To be fair, there were probably thousands of Satyam cash accounts that had to be confirmed by the auditor, as the outsourcer has nearly 700 customers — including 185 Fortune 500 companies — in 65 countries. The audits for a company of that size would have been staggered, with millions of dollars of outstanding receivables pouring in to different locations at any given time. So if the Raju brothers knew their auditor’s routine, it would have been relatively easy to create phony entries throughout the system.
Nonetheless, the failure to detect the Satyam fraud is “unimaginable [because] it involves basic audit procedures,” says Sherman. “[Auditing] cash is so basic that people don’t think twice about accepting the number, never thinking to ask questions about it.” Still, Sherman asserts: “Where was the audit committee.”
As an audit committee member, Sherman understands that board members are not responsible for reauditing financial statements. However, he says the directors have access to the auditors and the right and responsibility to question the audit. For instance, in the case of seeing an accumulated $1 billion on the books, the audit committee might have raised questions about what the company planned to do with the cash, or how much it was earning on the money.

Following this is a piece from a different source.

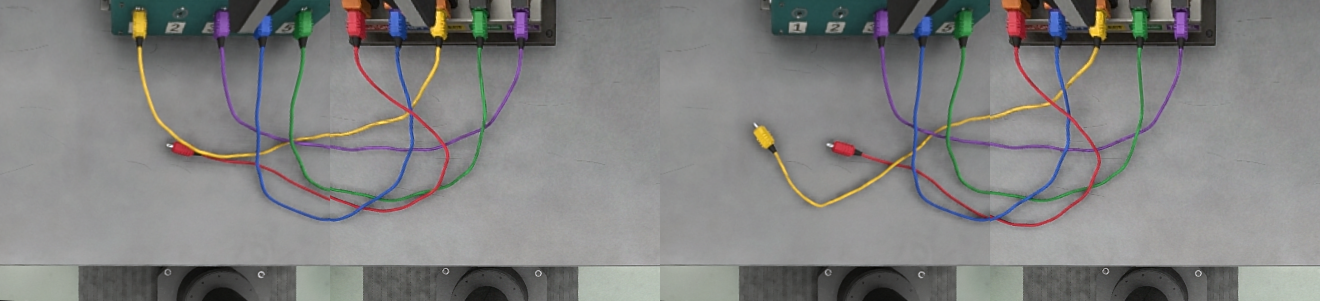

It also has been suggested that the Public Accounting Oversight Board — the U.S. entity charged with auditing firm oversight — bears some responsibility for the alleged poor performance of Price Waterhouse India. The PCAOB inspects the work of public accounting firms that issue audits for companies listed on U.S. stock exchanges, which includes Satyam. Under the Sarbanes-Oxley Act of 2002, the law that created the PCAOB, accounting firms that are not registered with the board are barred from preparing or issuing audit reports on U.S. issuers.
At the start of this year, 1,879 accounting firms were registered with the PCAOB. Further, by the end of 2007, the PCAOB had conducted 123 inspections of non-U.S. firms in 24 jurisdictions.
The board issues inspection reports on the largest registered accounting firms — those with 100 or more issuers as clients — every year, and on smaller firms every three years. Price Waterhouse India is on the triannual schedule, as it is registered separately from the other 60 or so Price Waterhouse and PricewaterhouseCoopers firms. The PCAOB has not issued a report on the Bangalore-based firm, although a spokesperson for the board said it will likely be issued soon.
Price Waterhouse India registered with the PCAOB in 2004, and although the report has been completed, it can take up to a year before it is released publicly because the PCAOB and the audit firm are permitted to address deficiencies cited in the report and work out remediation plans in private.
The PCAOB also said that its most recent rule change regarding non-U.S. accounting firms will likely not affect the Satyam auditor. In December, Rule 4003 was adjusted to give the board flexibility regarding the frequency of non-U.S. inspections, as some legal and regulatory restrictions prevent inspectors from doing their job as frequently as U.S. law requires. Similarly, the board issued a proposed rule to address circumstances in which local laws prohibit a PCAOB inspection entirely.
One possible culprit that escaped blame for the Satyam scandal is the accounting rules used by the company. “I don’t think the Satyam case is a problem with accounting rules; it is a governance issue,” insists the Lubin School’s James.
Satyam uses both U.S. generally accepted accounting principles and international financial reporting standards to report its financial results, which means that one set of accounting standards didn’t trump the other with respect to shedding light on the fraud. The realization that accounting rules neither helped nor hindered the fraud should help to quell some of the fierce debate regarding which accounting standards are more transparent and therefore better for investors — U.S. GAAP or IFRS.